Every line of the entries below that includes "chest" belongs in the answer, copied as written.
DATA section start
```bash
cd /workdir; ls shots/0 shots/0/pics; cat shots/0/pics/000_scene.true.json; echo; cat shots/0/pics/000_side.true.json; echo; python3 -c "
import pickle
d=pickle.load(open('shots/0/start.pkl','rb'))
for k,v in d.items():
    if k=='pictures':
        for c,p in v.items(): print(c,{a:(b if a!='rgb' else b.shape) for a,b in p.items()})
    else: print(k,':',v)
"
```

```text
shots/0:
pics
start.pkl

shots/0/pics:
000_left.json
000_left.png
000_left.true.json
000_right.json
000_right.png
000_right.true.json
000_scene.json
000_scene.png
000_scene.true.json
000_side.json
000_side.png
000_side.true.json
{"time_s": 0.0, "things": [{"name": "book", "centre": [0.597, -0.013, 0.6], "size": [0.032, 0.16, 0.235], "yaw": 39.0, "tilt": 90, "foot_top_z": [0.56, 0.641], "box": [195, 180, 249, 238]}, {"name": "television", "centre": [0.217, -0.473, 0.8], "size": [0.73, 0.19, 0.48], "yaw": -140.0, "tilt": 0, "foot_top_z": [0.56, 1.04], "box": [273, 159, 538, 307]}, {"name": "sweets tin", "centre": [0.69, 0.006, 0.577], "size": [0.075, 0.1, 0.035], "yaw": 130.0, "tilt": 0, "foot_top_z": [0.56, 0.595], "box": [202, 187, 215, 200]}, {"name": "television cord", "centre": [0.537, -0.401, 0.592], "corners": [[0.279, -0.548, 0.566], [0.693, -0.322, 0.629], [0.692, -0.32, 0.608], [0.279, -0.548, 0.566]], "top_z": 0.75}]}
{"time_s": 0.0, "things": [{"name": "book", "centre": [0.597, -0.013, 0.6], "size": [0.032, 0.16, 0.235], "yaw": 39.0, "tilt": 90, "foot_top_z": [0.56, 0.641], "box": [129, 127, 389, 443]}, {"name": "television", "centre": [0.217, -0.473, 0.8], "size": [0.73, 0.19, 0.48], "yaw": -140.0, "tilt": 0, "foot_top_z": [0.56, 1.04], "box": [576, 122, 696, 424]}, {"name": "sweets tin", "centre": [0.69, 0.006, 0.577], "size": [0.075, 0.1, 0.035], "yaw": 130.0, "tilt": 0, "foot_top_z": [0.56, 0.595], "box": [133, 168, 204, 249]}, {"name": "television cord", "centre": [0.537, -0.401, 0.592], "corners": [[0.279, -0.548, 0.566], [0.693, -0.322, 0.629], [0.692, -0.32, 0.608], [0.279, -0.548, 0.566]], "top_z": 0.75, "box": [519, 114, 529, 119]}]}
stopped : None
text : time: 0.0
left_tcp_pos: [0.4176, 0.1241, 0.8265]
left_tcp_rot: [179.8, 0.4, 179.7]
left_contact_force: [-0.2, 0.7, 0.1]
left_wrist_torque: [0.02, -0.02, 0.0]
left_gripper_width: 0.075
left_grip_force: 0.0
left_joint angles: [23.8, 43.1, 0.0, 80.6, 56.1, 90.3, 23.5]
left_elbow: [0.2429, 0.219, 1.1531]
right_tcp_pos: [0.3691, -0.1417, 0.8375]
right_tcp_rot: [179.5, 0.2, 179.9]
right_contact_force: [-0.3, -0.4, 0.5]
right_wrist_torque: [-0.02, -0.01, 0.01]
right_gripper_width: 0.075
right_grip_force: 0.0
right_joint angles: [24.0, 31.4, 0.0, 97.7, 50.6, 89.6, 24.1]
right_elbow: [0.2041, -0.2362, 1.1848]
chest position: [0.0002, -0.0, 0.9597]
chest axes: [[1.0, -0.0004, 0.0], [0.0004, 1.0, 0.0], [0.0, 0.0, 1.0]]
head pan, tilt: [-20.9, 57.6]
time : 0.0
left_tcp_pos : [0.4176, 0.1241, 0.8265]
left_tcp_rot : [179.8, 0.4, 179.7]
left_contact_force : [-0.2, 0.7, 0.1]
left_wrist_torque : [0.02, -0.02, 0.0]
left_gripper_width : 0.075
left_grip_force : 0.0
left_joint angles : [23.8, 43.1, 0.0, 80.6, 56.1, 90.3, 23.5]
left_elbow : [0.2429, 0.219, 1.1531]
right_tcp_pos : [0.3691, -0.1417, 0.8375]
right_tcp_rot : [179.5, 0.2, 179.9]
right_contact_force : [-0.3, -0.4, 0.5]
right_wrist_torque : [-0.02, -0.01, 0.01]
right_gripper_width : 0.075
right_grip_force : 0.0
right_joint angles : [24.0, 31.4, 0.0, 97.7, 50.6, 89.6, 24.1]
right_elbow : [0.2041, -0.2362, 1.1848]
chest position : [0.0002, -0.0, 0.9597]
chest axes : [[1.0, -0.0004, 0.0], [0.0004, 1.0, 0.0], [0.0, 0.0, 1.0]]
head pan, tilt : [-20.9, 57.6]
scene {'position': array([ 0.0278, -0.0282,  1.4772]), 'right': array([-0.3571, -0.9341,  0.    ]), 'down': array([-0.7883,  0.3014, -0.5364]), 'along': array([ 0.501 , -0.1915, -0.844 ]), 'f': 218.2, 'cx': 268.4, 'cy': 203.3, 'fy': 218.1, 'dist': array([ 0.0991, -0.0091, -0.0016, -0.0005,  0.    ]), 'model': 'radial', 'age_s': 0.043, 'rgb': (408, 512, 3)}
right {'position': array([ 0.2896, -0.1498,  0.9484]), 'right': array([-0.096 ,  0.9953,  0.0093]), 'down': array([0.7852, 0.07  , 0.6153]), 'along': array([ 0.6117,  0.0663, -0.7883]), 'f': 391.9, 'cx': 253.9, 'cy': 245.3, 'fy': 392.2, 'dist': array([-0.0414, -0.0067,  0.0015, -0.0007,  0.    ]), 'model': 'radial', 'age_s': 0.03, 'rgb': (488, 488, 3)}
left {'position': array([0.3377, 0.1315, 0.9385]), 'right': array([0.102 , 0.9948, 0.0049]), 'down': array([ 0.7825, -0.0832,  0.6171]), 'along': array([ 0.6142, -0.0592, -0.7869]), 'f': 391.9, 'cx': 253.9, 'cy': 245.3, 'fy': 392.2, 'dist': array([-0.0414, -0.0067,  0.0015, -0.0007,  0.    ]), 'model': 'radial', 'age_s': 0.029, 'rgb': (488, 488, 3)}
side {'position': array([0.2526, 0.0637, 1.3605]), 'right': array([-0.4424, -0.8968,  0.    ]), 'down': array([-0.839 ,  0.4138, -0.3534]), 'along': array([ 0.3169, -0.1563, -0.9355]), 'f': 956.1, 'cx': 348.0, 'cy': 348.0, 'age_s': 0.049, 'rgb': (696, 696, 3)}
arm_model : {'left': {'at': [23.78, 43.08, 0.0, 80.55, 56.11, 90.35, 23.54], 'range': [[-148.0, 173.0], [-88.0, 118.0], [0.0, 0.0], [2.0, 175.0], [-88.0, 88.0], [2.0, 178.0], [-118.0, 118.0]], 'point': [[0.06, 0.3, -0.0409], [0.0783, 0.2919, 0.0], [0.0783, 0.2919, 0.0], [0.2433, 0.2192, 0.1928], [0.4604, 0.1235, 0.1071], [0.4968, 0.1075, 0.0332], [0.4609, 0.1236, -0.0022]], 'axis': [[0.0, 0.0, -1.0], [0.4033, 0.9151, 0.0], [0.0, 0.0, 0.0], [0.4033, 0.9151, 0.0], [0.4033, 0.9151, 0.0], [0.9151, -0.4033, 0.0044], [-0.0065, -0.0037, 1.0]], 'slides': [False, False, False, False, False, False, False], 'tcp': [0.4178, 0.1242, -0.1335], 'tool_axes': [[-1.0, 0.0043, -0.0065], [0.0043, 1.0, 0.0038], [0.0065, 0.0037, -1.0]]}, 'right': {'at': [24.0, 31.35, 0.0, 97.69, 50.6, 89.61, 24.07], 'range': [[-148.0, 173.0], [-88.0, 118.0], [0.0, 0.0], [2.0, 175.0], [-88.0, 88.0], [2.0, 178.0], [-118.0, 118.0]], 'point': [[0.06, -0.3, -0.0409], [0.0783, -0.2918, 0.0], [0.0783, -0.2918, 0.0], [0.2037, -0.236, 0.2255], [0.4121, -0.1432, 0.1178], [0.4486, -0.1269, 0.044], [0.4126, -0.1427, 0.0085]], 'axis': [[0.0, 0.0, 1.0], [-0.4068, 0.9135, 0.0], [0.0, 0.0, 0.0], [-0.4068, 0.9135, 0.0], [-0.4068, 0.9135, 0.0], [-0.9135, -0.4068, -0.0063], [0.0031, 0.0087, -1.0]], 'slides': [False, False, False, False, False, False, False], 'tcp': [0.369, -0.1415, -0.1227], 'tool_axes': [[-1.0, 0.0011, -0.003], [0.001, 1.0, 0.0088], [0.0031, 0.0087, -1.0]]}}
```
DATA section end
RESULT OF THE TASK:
chest position: [0.0002, -0.0, 0.9597]
chest axes: [[1.0, -0.0004, 0.0], [0.0004, 1.0, 0.0], [0.0, 0.0, 1.0]]
chest position : [0.0002, -0.0, 0.9597]
chest axes : [[1.0, -0.0004, 0.0], [0.0004, 1.0, 0.0], [0.0, 0.0, 1.0]]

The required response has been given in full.